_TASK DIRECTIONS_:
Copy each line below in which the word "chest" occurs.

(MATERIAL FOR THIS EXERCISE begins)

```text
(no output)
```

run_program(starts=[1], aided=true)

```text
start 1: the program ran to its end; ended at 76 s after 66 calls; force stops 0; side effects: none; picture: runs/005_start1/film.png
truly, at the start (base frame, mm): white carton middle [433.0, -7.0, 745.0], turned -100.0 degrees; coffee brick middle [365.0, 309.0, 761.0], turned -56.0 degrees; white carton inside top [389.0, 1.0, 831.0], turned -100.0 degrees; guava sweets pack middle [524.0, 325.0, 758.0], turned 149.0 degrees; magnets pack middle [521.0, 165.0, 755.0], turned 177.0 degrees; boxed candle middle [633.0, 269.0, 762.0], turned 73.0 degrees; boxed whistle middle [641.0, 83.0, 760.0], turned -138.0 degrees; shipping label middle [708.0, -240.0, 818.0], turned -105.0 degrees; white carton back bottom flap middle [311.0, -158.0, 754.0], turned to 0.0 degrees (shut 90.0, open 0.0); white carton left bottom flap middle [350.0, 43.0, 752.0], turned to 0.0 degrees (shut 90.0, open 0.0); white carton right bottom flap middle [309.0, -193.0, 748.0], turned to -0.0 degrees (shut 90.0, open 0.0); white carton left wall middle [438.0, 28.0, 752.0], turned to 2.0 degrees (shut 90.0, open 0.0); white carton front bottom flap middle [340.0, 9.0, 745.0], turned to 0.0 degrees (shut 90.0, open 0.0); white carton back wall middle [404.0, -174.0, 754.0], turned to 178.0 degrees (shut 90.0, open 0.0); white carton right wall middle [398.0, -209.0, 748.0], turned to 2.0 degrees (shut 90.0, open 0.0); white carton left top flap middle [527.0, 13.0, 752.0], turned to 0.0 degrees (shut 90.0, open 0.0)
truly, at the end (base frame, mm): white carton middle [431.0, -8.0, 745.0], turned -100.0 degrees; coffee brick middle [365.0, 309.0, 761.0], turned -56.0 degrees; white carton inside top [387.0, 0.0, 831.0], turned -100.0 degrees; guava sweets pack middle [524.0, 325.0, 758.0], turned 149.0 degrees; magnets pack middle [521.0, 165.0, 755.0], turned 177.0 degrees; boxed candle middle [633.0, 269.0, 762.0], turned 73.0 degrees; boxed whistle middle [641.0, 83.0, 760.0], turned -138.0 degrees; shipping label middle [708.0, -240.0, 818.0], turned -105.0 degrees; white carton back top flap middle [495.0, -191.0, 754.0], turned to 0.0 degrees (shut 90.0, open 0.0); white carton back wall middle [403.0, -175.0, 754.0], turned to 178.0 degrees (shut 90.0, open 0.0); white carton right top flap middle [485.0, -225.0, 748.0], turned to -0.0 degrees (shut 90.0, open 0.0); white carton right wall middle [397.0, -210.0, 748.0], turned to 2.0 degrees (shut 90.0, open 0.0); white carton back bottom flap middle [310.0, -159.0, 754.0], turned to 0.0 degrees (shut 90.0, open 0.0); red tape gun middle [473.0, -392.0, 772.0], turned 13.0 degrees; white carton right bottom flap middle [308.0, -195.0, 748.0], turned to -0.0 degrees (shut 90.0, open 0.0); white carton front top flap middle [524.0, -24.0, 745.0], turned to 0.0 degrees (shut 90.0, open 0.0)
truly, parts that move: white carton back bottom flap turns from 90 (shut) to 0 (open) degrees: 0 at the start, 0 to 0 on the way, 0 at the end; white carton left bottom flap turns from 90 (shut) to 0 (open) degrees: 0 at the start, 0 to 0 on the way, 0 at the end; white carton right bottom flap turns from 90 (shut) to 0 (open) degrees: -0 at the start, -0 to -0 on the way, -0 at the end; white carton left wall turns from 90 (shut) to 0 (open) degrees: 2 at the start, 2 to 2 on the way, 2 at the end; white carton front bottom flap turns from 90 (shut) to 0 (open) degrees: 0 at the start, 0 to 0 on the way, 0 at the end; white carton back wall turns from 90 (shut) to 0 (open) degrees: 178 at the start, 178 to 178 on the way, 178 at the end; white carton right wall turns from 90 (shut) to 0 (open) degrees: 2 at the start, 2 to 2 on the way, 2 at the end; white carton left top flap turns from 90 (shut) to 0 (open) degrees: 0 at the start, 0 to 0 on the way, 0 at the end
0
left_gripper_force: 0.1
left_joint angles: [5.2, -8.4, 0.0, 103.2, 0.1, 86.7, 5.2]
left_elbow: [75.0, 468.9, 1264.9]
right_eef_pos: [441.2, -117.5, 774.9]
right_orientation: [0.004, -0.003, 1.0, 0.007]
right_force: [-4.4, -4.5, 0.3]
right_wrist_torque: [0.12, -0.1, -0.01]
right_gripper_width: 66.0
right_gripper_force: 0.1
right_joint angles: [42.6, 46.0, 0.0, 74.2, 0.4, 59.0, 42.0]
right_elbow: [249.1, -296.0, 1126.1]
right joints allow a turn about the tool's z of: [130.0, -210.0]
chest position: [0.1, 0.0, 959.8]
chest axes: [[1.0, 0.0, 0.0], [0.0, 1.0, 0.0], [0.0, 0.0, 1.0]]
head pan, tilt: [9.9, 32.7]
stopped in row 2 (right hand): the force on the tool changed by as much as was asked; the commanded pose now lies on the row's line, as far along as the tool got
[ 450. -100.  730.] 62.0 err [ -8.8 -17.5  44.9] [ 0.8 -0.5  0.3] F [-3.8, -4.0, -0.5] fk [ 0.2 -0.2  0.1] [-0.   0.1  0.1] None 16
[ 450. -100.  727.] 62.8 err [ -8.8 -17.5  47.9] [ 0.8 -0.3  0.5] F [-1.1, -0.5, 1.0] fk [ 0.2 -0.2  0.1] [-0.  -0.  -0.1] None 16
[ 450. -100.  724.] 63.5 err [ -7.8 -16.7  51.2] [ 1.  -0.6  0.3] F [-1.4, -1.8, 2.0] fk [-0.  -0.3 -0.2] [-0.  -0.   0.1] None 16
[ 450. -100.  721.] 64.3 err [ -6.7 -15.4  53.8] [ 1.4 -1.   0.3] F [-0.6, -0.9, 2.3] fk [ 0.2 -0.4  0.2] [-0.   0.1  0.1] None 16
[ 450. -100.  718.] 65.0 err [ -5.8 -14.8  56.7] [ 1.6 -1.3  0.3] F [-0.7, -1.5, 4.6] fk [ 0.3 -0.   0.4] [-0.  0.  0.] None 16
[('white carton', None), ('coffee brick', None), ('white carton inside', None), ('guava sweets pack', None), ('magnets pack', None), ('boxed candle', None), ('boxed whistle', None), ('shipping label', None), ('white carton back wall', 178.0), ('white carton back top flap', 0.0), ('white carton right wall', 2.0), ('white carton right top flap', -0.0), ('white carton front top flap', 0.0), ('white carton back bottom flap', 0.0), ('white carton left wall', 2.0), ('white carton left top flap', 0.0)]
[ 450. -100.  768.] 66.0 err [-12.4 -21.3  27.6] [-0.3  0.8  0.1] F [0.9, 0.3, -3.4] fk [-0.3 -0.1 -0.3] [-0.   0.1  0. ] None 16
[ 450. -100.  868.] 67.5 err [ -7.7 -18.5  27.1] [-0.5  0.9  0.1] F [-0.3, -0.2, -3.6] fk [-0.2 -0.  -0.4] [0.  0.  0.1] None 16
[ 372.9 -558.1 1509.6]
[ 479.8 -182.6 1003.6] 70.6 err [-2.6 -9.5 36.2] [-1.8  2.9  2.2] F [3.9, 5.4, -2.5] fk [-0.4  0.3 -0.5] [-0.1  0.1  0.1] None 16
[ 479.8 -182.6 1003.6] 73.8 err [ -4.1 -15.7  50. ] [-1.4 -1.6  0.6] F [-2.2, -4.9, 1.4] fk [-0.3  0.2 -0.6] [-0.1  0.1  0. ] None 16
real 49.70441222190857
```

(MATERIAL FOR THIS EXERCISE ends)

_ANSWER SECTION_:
chest position: [0.1, 0.0, 959.8]
chest axes: [[1.0, 0.0, 0.0], [0.0, 1.0, 0.0], [0.0, 0.0, 1.0]]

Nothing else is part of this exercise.